Once upon a time in the 1980s, I made 16mm short films. My first film, Louise Smells a Rat, was made from recutting snippets of other peoples' films and borrowing a song. The total budget, just over $1,000, went to lab fees.
In those days, I'd finish a film, put it in a "jiffy" bag, and send it off to a film festival. This was how you got noticed, and if you were really lucky, got some press. The brass ring, never assured, was a distribution deal with a major company.
Today, thanks to the Internet, I've short-circuited this process -- and transformed my work and my life.

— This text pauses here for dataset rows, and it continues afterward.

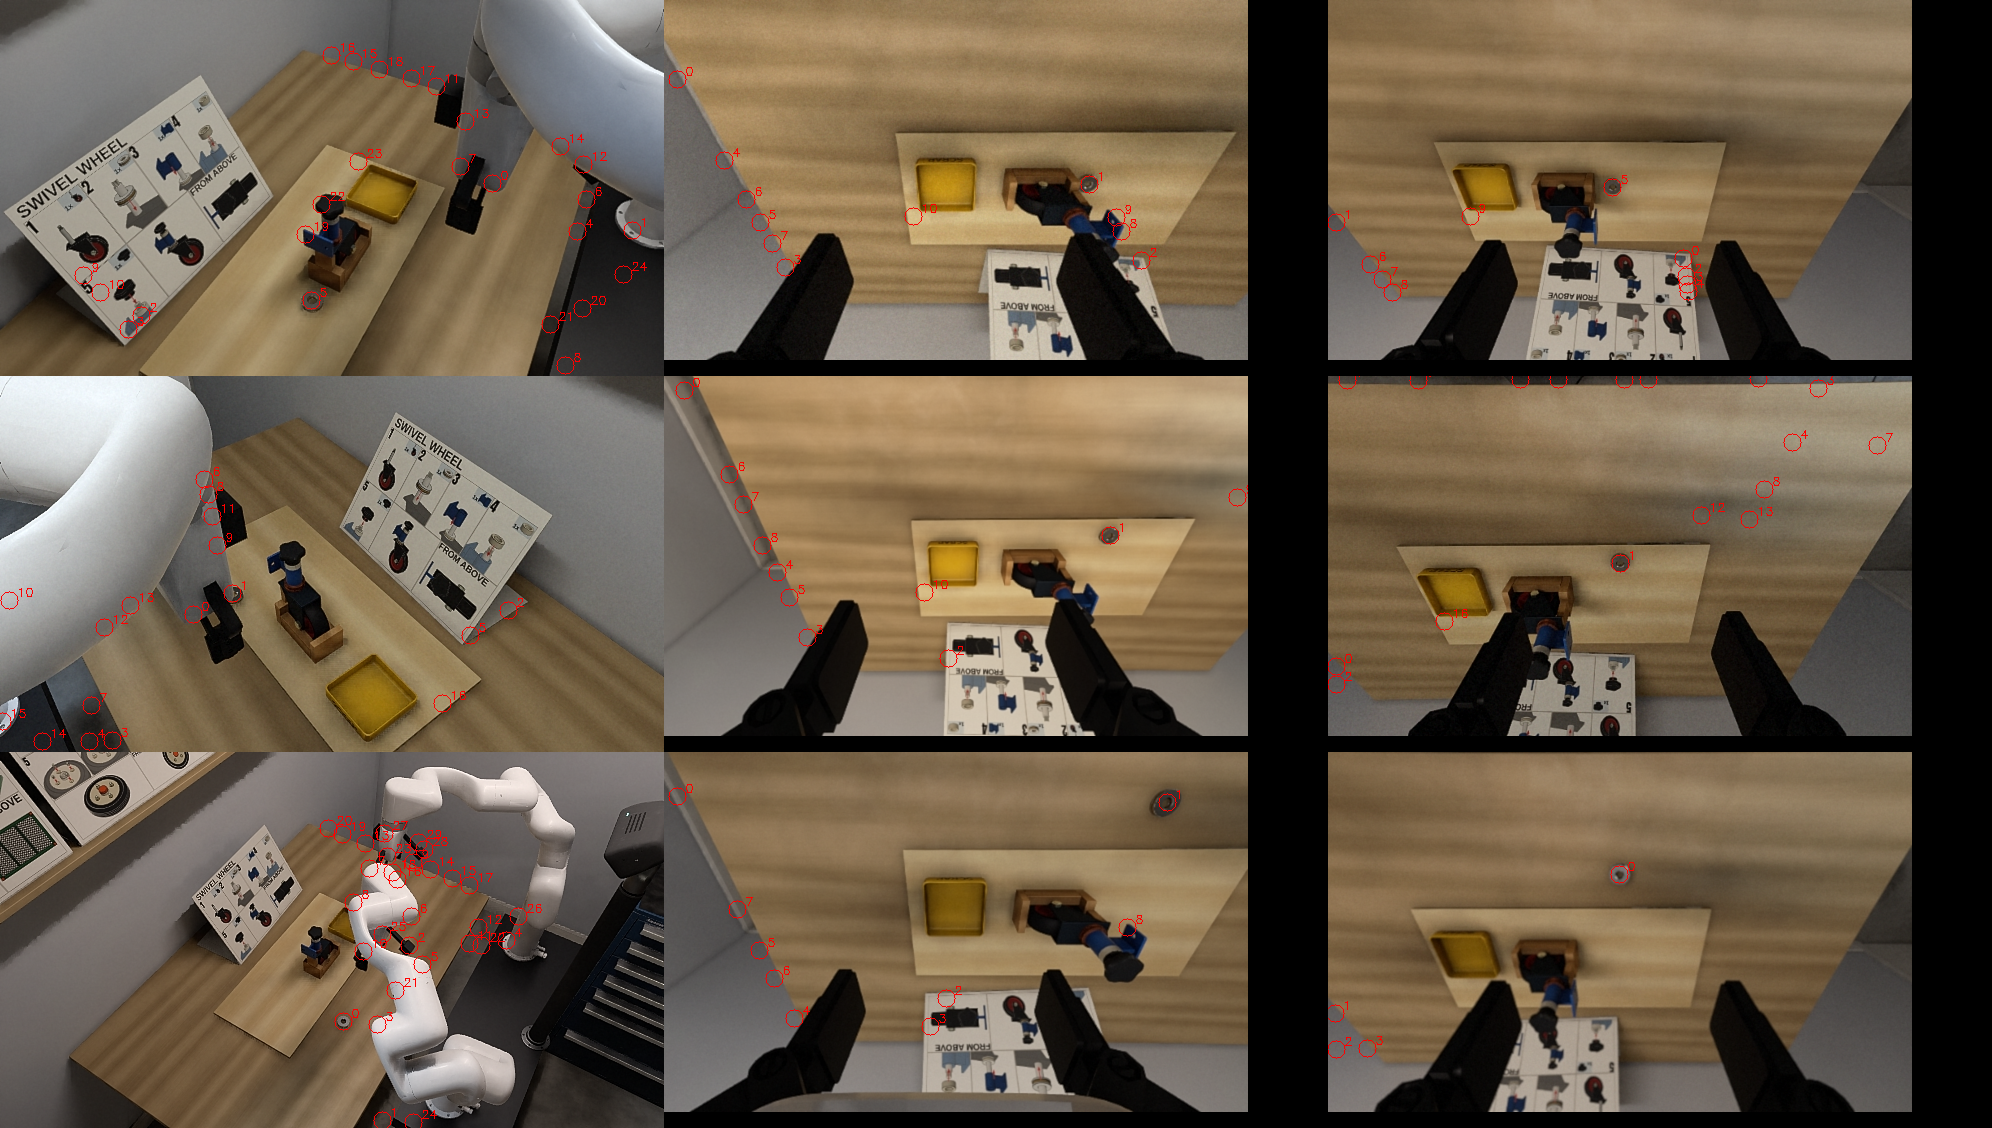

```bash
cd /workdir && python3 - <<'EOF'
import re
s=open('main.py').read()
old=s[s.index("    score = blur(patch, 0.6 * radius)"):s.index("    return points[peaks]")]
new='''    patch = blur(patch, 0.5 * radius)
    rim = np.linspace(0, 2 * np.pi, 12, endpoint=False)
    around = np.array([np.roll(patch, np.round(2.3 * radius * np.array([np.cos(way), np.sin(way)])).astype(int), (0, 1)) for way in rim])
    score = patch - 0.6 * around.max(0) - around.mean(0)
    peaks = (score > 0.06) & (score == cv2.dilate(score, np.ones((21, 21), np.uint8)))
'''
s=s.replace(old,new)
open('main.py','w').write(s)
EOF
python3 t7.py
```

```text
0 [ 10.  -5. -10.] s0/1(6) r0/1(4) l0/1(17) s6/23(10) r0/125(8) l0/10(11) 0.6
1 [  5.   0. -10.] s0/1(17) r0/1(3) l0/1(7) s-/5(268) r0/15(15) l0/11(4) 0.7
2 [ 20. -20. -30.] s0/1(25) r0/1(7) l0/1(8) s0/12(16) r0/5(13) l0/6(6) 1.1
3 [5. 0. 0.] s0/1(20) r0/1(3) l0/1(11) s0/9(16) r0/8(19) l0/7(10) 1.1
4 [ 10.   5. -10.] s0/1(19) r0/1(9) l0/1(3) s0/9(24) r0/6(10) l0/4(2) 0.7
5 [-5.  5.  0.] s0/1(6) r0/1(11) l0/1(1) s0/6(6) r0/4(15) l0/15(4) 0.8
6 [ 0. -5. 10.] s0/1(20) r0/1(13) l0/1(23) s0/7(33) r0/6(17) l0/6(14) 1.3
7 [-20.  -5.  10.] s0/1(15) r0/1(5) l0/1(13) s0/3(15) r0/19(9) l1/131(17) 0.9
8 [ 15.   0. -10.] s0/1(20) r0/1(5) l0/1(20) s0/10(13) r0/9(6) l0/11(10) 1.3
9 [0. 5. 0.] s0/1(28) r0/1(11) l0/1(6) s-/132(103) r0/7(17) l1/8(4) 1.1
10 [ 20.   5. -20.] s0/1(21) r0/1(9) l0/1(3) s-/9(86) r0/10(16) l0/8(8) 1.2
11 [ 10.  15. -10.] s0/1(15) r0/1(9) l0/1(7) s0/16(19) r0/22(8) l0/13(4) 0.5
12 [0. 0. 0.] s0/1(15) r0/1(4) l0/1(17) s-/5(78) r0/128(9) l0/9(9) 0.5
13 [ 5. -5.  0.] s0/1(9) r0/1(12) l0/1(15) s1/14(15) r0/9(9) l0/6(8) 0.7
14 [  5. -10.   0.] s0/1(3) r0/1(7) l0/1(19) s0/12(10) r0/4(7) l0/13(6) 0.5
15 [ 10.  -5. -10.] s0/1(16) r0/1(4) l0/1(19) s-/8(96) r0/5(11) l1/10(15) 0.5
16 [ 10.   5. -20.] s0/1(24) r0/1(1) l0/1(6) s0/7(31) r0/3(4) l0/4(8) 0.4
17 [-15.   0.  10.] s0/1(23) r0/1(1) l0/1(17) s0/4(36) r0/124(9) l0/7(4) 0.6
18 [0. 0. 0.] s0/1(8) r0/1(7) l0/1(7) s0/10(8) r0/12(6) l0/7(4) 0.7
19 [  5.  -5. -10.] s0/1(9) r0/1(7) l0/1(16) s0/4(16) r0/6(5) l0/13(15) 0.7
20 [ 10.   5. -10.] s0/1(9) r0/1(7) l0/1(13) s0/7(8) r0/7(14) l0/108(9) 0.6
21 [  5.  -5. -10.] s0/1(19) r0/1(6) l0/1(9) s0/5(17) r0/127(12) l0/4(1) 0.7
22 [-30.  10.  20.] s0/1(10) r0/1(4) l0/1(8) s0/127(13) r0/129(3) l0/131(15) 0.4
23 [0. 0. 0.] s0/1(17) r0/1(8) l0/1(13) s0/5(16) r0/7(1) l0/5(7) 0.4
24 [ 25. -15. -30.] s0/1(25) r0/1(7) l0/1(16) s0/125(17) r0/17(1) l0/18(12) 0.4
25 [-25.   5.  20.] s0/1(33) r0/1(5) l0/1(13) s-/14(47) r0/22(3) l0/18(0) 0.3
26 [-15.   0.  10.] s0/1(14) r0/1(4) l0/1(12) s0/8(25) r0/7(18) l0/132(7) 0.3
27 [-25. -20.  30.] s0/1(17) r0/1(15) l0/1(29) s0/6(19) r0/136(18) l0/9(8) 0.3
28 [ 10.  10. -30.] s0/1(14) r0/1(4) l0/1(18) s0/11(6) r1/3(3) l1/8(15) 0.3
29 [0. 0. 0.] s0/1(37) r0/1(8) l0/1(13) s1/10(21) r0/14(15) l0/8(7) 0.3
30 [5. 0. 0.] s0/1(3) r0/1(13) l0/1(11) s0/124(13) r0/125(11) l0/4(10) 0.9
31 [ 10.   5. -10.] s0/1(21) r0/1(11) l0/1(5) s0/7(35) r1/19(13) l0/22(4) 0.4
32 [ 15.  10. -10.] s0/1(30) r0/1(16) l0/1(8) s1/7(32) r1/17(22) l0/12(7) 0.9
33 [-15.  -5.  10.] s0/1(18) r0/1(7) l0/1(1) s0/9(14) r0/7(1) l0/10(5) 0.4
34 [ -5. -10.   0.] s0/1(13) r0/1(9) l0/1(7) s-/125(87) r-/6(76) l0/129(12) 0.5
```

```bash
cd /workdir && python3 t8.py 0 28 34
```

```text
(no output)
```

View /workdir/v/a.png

When I sent my first film off, I held my breath, and I got very lucky. Louise Smells a Rat was invited to the New York Film Festival and was mentioned in the press.
In an effort to begin to make money, I determined to make a feature film, and did that for $77,000 (How to Be Louise). It was invited to the Sundance Festival and the Berlin Film Festival. International distribution seemed very likely.
In the first 10 minutes of one of the Berlin screenings, the bulb blew in the projector, and at least one critical taste-maker got up and walked out. The distributors did not line up. The festival launchpad dream totally fizzled.
It was back to the drawing board. I was going to write a feature film script distributors would find irresistible.
Seventeen years and thousands of drafts later, it occurred to me that the Internet could save me from my life plan. To get a potential audience of millions, all I'd need is broadband, a consumer video camera, and some $3 tapes. And with venues like YouTube demanding short films, and some people even making a living from them, I saw a new light. Hey, maybe I could be a miniaturist, after all.
My 17-years-in-the-making script fell to the knife. What am I doing, I wondered aloud, gutting my script of its juiciest moments and throwing them up on YouTube for free? Am I nuts?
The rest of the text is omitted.